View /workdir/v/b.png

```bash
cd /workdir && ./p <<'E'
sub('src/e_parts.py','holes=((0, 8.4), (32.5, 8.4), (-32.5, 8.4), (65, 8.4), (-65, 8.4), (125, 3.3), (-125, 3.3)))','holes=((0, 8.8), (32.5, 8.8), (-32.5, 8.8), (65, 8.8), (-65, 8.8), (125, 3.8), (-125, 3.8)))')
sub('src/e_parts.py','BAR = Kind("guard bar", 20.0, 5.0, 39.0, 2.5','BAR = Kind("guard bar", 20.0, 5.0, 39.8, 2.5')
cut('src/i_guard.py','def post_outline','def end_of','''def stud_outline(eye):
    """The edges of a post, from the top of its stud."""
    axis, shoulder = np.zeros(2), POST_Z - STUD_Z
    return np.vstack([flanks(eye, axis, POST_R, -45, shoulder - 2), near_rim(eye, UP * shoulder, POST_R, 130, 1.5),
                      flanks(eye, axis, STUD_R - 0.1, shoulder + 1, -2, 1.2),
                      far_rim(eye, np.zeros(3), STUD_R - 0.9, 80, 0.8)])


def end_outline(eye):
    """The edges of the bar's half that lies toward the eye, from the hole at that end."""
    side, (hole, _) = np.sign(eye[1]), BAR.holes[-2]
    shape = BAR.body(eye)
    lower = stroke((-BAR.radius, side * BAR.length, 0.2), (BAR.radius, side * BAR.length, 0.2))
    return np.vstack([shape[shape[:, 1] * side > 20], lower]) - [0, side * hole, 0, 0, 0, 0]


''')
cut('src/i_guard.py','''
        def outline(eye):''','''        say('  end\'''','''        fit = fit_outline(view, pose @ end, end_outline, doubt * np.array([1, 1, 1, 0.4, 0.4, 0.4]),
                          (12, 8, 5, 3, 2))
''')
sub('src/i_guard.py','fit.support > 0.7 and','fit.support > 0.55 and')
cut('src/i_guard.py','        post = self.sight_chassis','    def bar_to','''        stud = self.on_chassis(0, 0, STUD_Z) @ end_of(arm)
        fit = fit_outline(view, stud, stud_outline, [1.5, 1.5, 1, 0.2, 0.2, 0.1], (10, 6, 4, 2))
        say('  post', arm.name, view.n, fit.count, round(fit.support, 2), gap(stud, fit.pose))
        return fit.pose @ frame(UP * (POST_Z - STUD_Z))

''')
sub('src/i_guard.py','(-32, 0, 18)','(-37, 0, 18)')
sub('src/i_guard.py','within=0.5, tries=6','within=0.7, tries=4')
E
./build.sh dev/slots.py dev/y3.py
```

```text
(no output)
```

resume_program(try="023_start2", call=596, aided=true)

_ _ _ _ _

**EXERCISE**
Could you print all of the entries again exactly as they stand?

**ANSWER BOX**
View /workdir/v/b.png

```bash
cd /workdir && ./p <<'E'
sub('src/e_parts.py','holes=((0, 8.4), (32.5, 8.4), (-32.5, 8.4), (65, 8.4), (-65, 8.4), (125, 3.3), (-125, 3.3)))','holes=((0, 8.8), (32.5, 8.8), (-32.5, 8.8), (65, 8.8), (-65, 8.8), (125, 3.8), (-125, 3.8)))')
sub('src/e_parts.py','BAR = Kind("guard bar", 20.0, 5.0, 39.0, 2.5','BAR = Kind("guard bar", 20.0, 5.0, 39.8, 2.5')
cut('src/i_guard.py','def post_outline','def end_of','''def stud_outline(eye):
    """The edges of a post, from the top of its stud."""
    axis, shoulder = np.zeros(2), POST_Z - STUD_Z
    return np.vstack([flanks(eye, axis, POST_R, -45, shoulder - 2), near_rim(eye, UP * shoulder, POST_R, 130, 1.5),
                      flanks(eye, axis, STUD_R - 0.1, shoulder + 1, -2, 1.2),
                      far_rim(eye, np.zeros(3), STUD_R - 0.9, 80, 0.8)])


def end_outline(eye):
    """The edges of the bar's half that lies toward the eye, from the hole at that end."""
    side, (hole, _) = np.sign(eye[1]), BAR.holes[-2]
    shape = BAR.body(eye)
    lower = stroke((-BAR.radius, side * BAR.length, 0.2), (BAR.radius, side * BAR.length, 0.2))
    return np.vstack([shape[shape[:, 1] * side > 20], lower]) - [0, side * hole, 0, 0, 0, 0]


''')
cut('src/i_guard.py','''
        def outline(eye):''','''        say('  end\'''','''        fit = fit_outline(view, pose @ end, end_outline, doubt * np.array([1, 1, 1, 0.4, 0.4, 0.4]),
                          (12, 8, 5, 3, 2))
''')
sub('src/i_guard.py','fit.support > 0.7 and','fit.support > 0.55 and')
cut('src/i_guard.py','        post = self.sight_chassis','    def bar_to','''        stud = self.on_chassis(0, 0, STUD_Z) @ end_of(arm)
        fit = fit_outline(view, stud, stud_outline, [1.5, 1.5, 1, 0.2, 0.2, 0.1], (10, 6, 4, 2))
        say('  post', arm.name, view.n, fit.count, round(fit.support, 2), gap(stud, fit.pose))
        return fit.pose @ frame(UP * (POST_Z - STUD_Z))

''')
sub('src/i_guard.py','(-32, 0, 18)','(-37, 0, 18)')
sub('src/i_guard.py','within=0.5, tries=6','within=0.7, tries=4')
E
./build.sh dev/slots.py dev/y3.py
```

```text
(no output)
```

resume_program(try="023_start2", call=596, aided=true)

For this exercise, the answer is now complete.